Extolled by the Boston Traveler as a “monument to nerve building”, the 1907 Moxie Bottle House essentially paved the way for generations of commercial mimetic architecture, like Bob’s Big Boy and Lucy the Elephant. In a sense, it is also the predecessor of more modern travesties such as U.S. Cellular and Progressive Fields (formerly Comiskey Park and The Jake, respectively).

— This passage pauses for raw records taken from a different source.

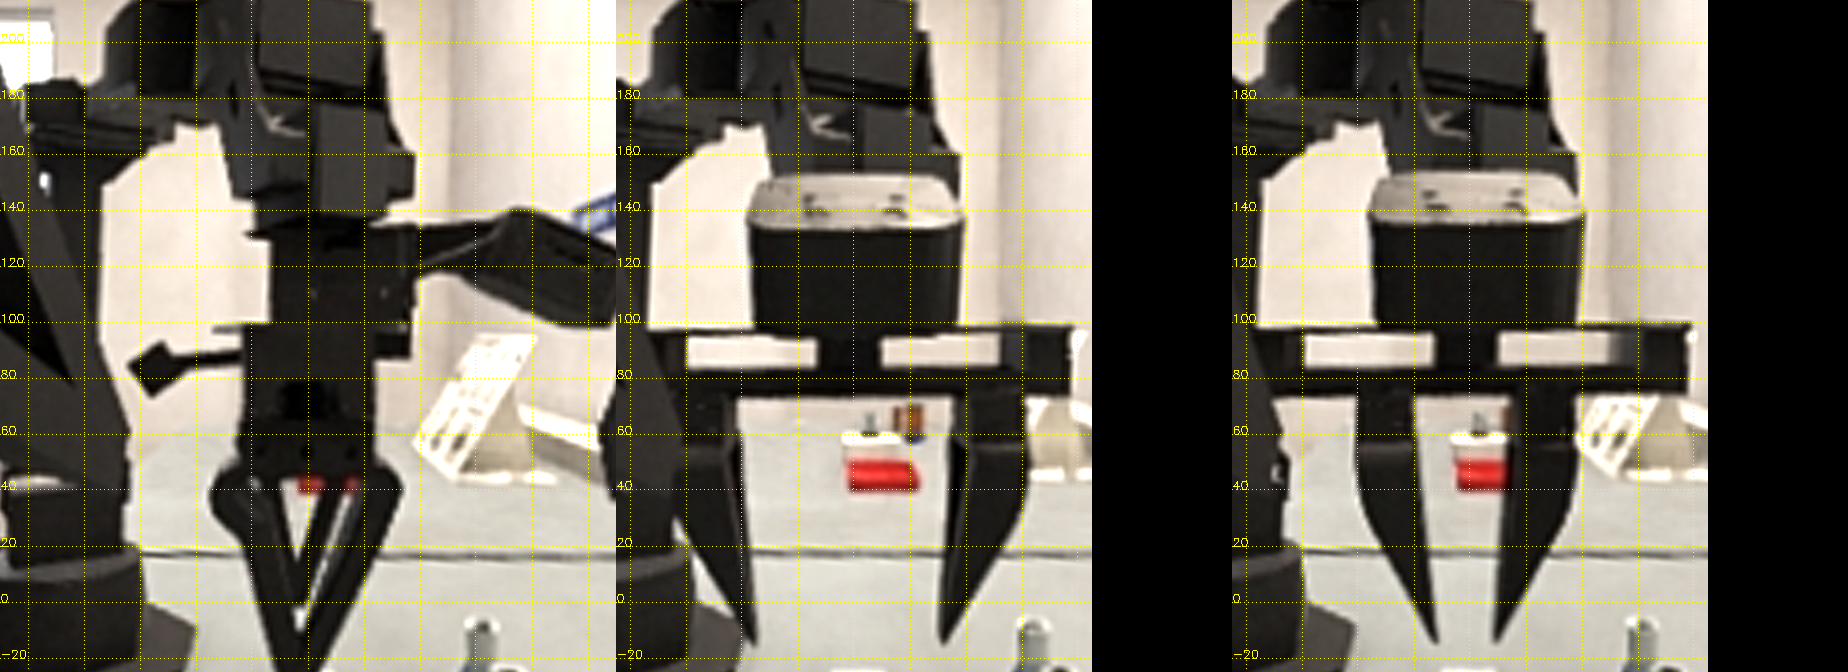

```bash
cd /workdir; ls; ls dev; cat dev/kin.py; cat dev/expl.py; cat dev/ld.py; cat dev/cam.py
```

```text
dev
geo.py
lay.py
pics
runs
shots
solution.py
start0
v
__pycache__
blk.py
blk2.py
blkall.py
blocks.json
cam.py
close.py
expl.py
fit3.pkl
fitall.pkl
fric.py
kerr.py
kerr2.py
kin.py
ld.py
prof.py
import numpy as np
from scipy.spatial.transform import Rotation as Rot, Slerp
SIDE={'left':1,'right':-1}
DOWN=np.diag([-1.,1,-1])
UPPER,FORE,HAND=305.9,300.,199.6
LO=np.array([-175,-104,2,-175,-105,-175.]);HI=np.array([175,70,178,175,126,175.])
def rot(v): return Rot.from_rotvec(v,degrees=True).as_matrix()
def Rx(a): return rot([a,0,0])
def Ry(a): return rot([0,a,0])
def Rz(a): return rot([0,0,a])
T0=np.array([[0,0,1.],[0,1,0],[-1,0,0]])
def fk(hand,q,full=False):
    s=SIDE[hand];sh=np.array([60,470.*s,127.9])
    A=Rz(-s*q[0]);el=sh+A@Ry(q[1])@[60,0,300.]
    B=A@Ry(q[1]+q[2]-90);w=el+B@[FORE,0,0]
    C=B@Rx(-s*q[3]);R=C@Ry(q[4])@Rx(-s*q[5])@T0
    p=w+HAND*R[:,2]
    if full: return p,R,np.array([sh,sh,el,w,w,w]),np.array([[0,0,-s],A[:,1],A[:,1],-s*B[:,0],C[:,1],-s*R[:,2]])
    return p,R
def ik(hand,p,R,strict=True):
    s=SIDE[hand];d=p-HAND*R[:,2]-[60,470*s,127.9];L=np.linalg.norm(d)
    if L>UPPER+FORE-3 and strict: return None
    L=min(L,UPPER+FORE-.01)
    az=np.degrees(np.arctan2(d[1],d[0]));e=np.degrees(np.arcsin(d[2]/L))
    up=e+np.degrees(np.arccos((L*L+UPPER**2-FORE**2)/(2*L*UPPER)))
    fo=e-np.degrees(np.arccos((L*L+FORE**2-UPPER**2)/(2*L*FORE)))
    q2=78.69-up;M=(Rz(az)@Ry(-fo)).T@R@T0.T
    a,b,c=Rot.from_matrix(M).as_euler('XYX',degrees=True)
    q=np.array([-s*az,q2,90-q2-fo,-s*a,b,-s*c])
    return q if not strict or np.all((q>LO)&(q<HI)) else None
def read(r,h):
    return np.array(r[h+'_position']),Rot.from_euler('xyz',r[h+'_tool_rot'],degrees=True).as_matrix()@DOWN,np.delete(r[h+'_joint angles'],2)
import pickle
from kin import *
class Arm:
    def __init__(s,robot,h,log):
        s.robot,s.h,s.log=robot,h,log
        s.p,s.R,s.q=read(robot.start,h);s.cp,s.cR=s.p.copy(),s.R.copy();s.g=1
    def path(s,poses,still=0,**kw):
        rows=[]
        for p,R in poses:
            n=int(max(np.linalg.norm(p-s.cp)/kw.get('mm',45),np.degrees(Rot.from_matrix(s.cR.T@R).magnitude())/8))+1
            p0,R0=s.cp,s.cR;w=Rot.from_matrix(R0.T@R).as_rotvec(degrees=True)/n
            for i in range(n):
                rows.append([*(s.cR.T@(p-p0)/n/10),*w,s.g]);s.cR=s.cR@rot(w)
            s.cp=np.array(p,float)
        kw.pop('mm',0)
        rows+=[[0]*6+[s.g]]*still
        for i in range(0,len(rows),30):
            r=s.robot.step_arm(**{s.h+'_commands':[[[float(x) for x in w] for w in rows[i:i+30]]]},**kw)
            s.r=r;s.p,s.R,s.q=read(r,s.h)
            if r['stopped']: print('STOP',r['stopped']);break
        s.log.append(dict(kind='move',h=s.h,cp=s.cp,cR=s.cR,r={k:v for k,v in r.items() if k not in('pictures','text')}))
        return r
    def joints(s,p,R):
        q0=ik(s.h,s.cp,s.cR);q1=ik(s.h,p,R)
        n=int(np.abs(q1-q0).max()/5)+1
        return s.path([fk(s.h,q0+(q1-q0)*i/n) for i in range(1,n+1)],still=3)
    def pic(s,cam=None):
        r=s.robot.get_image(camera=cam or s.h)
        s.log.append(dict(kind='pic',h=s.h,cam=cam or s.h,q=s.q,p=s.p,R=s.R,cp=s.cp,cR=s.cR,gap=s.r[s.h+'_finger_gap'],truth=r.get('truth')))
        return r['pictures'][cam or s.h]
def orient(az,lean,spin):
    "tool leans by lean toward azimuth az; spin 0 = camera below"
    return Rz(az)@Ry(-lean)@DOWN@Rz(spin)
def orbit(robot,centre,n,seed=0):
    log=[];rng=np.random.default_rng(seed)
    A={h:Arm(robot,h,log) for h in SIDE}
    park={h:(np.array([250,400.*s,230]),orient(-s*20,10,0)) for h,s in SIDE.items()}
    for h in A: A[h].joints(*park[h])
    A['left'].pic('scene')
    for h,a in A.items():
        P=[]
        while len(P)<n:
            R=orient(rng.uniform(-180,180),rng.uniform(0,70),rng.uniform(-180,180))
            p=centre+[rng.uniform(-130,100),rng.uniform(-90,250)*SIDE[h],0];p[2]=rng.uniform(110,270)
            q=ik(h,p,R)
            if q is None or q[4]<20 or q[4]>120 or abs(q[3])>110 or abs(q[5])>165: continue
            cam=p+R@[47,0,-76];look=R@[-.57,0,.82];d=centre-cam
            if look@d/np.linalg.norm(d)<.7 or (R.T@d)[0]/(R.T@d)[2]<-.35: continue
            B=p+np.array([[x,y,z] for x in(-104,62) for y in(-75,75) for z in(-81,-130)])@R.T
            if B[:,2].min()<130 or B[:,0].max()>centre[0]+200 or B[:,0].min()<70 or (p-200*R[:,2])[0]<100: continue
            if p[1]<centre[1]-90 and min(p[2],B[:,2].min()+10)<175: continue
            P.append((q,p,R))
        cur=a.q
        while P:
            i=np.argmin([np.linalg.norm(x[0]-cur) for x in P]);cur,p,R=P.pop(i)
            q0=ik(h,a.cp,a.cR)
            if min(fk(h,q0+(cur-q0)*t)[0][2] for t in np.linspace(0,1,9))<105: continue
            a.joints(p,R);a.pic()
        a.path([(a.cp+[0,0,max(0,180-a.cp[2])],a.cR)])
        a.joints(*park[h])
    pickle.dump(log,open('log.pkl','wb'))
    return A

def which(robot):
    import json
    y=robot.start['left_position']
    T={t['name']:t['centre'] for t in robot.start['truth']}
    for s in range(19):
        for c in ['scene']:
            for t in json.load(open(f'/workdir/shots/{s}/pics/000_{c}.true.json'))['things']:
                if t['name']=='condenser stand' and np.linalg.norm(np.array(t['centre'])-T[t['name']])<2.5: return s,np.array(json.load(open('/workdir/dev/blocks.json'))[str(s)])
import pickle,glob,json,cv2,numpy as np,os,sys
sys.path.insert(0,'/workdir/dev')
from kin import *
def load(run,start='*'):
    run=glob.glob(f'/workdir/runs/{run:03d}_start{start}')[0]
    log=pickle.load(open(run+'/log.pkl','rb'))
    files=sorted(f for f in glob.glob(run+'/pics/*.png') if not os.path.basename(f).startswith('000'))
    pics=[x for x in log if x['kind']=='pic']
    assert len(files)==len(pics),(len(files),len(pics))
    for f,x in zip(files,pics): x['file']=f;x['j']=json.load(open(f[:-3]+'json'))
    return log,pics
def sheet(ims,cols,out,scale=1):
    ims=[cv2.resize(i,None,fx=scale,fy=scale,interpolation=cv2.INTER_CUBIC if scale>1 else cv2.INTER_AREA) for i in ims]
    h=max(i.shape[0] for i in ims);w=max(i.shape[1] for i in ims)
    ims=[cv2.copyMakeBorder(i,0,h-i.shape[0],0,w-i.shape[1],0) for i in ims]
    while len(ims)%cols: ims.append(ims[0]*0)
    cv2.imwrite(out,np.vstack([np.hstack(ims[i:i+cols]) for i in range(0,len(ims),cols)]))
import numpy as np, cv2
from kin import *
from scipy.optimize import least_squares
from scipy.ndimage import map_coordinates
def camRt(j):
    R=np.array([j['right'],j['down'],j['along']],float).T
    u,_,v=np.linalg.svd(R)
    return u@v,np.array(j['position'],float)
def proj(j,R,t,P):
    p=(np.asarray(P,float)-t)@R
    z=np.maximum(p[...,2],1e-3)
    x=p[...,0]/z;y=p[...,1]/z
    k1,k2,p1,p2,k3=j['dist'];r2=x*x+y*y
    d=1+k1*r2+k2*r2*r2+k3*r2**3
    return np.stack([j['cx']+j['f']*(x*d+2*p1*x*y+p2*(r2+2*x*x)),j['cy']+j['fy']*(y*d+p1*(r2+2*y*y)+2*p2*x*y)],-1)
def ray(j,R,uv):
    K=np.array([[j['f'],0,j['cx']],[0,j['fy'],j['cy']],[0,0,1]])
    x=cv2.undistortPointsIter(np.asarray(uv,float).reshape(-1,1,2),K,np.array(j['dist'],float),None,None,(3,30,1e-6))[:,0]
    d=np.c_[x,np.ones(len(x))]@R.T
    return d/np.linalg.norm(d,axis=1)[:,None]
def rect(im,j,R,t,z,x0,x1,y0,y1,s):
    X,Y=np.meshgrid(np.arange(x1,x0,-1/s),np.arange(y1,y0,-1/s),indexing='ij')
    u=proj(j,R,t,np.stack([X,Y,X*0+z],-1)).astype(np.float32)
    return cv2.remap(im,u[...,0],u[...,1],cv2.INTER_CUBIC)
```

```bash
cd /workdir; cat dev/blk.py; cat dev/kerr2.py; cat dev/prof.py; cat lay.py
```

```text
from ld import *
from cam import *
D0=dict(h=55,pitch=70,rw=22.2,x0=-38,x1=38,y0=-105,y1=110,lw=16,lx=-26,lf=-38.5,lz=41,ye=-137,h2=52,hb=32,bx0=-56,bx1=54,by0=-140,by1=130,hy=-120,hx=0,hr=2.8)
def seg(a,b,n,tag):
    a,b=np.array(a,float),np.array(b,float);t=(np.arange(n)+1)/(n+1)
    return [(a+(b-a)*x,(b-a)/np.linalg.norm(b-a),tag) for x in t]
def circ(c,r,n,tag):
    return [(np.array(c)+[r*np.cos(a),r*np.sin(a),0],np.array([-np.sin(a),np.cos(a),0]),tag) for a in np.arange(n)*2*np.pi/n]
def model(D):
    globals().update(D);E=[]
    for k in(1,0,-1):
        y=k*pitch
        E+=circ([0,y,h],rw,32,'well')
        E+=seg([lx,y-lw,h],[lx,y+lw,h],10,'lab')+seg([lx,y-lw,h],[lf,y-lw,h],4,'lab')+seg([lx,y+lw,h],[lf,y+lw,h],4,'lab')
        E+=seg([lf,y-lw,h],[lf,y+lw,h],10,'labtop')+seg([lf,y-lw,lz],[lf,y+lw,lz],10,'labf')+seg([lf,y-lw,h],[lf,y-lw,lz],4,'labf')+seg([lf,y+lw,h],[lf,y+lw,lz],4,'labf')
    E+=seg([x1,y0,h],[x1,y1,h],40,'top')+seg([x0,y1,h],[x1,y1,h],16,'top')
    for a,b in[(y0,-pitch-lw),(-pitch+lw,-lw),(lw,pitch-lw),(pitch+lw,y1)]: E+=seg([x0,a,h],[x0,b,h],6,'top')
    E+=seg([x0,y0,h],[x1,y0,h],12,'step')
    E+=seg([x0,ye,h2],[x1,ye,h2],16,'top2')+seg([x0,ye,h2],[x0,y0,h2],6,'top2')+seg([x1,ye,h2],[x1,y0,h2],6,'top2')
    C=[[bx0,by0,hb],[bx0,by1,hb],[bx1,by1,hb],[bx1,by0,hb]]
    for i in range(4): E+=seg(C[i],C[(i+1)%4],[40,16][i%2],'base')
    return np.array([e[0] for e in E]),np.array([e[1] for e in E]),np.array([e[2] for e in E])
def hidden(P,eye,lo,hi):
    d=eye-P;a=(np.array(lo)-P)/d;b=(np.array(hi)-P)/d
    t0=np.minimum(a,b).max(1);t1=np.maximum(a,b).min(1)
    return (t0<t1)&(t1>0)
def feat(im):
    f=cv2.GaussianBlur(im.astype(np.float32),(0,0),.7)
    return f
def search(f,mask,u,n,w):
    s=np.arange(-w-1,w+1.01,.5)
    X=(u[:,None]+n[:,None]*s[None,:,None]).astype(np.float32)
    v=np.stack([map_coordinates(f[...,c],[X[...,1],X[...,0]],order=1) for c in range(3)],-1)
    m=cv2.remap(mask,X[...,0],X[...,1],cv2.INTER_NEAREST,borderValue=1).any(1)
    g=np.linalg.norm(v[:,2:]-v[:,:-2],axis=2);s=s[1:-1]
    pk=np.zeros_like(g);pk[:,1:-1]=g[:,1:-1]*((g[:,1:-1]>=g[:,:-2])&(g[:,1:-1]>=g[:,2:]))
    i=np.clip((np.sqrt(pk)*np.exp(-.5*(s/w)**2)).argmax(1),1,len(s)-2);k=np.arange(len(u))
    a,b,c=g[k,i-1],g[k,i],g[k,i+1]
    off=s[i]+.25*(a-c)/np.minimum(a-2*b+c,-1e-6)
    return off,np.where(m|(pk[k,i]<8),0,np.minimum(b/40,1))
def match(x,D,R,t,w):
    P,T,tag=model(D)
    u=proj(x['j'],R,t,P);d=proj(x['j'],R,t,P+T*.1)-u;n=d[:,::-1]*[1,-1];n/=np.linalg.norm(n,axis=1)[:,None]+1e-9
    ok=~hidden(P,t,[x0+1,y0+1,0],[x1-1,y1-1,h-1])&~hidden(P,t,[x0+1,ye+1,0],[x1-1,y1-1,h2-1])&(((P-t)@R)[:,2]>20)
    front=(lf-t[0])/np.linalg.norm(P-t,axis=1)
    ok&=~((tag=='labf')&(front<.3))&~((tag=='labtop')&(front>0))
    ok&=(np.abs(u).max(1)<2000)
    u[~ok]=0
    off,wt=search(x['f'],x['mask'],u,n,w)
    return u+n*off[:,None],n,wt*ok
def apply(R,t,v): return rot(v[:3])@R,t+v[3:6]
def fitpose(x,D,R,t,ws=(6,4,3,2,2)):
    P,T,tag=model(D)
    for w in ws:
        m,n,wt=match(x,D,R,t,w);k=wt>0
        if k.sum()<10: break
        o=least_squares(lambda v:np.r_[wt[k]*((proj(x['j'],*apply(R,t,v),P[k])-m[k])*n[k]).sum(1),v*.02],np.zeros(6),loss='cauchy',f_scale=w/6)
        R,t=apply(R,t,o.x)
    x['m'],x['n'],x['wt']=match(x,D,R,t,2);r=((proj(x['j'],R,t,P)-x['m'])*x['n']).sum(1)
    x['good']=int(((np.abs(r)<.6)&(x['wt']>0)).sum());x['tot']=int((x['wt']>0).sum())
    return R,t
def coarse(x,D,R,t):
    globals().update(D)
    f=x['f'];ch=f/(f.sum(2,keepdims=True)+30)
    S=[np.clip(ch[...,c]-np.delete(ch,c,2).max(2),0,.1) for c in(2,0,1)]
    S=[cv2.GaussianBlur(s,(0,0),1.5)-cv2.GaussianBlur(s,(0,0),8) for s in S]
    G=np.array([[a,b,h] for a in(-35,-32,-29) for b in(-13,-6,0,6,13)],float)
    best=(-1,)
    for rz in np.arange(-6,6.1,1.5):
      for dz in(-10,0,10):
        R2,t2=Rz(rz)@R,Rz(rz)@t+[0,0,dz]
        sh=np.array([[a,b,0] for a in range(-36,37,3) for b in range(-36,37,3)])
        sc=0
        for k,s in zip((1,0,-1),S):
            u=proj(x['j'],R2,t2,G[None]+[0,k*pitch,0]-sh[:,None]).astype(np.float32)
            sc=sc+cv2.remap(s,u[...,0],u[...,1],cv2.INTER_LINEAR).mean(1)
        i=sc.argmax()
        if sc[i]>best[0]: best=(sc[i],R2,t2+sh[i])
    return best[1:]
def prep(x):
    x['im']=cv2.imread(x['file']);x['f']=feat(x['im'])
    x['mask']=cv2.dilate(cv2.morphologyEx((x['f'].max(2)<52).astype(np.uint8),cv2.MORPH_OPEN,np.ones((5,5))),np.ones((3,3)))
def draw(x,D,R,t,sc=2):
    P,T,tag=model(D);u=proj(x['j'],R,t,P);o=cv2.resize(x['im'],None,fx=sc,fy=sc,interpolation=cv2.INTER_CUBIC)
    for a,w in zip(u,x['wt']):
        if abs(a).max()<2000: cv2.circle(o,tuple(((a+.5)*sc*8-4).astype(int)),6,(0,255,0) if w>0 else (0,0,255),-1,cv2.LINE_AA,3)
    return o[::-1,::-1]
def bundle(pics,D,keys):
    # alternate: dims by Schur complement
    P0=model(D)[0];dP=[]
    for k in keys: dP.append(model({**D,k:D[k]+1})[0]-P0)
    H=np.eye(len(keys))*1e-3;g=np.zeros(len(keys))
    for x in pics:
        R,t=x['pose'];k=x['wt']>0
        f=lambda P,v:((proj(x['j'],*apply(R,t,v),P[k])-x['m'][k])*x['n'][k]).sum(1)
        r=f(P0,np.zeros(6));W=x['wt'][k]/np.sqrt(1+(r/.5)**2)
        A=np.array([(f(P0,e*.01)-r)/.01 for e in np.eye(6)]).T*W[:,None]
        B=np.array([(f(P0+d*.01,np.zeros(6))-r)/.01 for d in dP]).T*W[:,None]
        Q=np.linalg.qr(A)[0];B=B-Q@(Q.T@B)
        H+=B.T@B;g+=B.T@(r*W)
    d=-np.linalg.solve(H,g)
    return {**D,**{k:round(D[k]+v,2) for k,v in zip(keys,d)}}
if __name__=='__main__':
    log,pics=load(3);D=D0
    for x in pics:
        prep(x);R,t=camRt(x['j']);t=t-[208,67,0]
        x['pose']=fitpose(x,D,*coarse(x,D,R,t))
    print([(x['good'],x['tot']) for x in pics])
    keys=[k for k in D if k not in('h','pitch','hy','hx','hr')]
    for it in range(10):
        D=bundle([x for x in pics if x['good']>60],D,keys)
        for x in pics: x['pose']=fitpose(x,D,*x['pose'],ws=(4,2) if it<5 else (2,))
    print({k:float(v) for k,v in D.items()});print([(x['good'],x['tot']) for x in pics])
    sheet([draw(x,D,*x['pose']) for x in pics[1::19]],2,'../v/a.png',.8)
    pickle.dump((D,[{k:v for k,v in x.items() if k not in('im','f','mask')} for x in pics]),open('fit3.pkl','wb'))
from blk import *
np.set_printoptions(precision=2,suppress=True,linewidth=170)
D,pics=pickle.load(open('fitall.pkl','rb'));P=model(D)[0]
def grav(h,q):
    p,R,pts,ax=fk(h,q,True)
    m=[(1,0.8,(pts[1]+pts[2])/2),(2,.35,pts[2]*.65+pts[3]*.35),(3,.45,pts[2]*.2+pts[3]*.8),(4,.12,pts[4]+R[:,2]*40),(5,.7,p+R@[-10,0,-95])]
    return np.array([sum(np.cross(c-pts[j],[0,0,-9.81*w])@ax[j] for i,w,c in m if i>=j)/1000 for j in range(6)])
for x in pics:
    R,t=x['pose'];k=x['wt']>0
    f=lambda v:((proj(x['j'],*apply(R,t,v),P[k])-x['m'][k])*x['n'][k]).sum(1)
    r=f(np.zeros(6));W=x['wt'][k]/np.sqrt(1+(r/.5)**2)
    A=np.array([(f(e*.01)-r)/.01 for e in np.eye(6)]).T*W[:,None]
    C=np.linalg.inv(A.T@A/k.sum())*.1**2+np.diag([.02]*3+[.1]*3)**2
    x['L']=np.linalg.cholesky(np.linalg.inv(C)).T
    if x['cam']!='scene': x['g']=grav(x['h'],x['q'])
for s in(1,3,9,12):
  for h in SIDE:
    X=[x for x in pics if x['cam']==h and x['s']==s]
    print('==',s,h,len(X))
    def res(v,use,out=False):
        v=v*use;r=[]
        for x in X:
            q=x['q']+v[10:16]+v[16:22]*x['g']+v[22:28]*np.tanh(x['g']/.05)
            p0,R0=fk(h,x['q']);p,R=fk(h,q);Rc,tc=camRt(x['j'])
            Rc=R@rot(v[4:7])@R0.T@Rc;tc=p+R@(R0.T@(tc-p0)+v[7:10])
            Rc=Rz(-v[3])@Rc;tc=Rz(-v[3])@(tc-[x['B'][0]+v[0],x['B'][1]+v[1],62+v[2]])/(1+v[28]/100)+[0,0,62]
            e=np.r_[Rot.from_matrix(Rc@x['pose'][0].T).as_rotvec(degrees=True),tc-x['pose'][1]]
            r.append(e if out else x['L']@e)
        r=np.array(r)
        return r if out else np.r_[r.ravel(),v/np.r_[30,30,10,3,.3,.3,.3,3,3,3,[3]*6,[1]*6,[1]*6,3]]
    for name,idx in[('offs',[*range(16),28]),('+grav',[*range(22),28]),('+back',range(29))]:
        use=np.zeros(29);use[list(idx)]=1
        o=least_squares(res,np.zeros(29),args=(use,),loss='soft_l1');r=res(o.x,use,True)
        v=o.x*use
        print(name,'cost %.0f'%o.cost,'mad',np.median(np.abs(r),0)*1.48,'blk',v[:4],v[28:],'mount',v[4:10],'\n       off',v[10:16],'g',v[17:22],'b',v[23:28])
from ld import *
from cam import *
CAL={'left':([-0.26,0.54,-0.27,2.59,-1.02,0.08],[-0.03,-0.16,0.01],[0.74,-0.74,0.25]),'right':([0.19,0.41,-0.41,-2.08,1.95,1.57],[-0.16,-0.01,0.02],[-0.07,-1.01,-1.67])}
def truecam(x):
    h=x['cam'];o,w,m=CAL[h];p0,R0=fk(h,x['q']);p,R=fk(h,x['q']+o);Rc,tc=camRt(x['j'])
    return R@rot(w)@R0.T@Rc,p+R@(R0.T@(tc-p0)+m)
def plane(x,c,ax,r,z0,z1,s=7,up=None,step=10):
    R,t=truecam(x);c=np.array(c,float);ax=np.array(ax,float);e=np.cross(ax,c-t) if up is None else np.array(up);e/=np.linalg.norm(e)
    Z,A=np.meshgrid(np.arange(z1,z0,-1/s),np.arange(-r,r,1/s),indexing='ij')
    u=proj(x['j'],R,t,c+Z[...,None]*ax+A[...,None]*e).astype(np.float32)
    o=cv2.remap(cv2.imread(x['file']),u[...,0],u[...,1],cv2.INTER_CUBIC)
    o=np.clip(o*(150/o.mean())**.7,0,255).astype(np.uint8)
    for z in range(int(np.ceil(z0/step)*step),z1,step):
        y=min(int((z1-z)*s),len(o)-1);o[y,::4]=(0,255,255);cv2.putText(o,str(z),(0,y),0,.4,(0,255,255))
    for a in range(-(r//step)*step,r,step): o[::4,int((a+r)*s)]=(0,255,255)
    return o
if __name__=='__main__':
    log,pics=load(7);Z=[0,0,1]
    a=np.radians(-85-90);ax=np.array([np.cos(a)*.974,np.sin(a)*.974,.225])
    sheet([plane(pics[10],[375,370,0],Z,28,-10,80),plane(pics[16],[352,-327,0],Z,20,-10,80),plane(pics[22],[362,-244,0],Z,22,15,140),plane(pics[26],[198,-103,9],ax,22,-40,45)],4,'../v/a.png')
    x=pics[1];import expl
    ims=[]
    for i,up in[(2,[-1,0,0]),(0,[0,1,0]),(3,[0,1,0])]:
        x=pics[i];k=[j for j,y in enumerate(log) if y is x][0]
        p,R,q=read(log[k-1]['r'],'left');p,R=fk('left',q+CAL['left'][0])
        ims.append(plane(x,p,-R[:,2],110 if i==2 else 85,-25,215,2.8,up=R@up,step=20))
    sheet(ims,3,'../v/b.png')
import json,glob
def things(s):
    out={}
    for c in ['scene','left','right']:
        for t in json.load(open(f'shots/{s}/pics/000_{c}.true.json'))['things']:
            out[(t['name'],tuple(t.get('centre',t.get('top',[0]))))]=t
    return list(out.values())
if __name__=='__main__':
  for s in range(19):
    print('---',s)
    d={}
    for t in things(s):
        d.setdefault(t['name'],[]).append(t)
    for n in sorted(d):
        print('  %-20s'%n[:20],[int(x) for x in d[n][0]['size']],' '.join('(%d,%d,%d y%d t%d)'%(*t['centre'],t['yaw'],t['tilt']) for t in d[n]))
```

Equal parts staggering and dazzling, the Moxie Bottle House was spawned by the most groundbreaking of all soft drinks sold only on the east coast. As any New Englander will attest, were one to add a splash of licorice flavoring to liquefied, carbonated greatness, it would taste like Moxie. The bubbly beverage is in and of itself a taste of history, too. Invented 134 years ago by Union’s Dr. Augustin Thompson, Moxie Nerve Food*, as it was then called, was the first ever mass-produced soda.
It all began when the fizzy phenom’s marketing team envisioned the Moxiemobile: a transportable structure capable of touring the country and spreading the proto-pop’s good word. The neon orange, 33 foot-tall billboard on wheels visited many a conference and amusement park in its day. Although it didn’t drum up enough business to stock shelves nationwide, the gigs did present customers with the rare, quasi-matryoshka opportunity to sample a frosty glass from within a wooden Moxie replica before returning to reality via an outdoor slide.
Brilliant though it may have been, the publicity campaign was abandoned in favor of the newer, sleeker “Horsemobile”. Life after advertising was not kind and after a brief stint as a private vacation cottage, the Moxie House fell into ruins.
The Moxie Congress, a fan club of sorts, has recently joined forces with the Matthews Museum of Maine Heritage to develop the site as a museum. Scarred by the ravages of age and desertion, the Moxie Bottle House Museum now features the largest collection of “Moxiana” memorabilia in the land. Although no longer actually made in Maine, Moxie is nevertheless the Pine Tree State’s Official Soft Drink.
* Moxie Nerve Food was originally promoted as a “food for the nerves which has been proven to cure imbecility and loss of manhood”.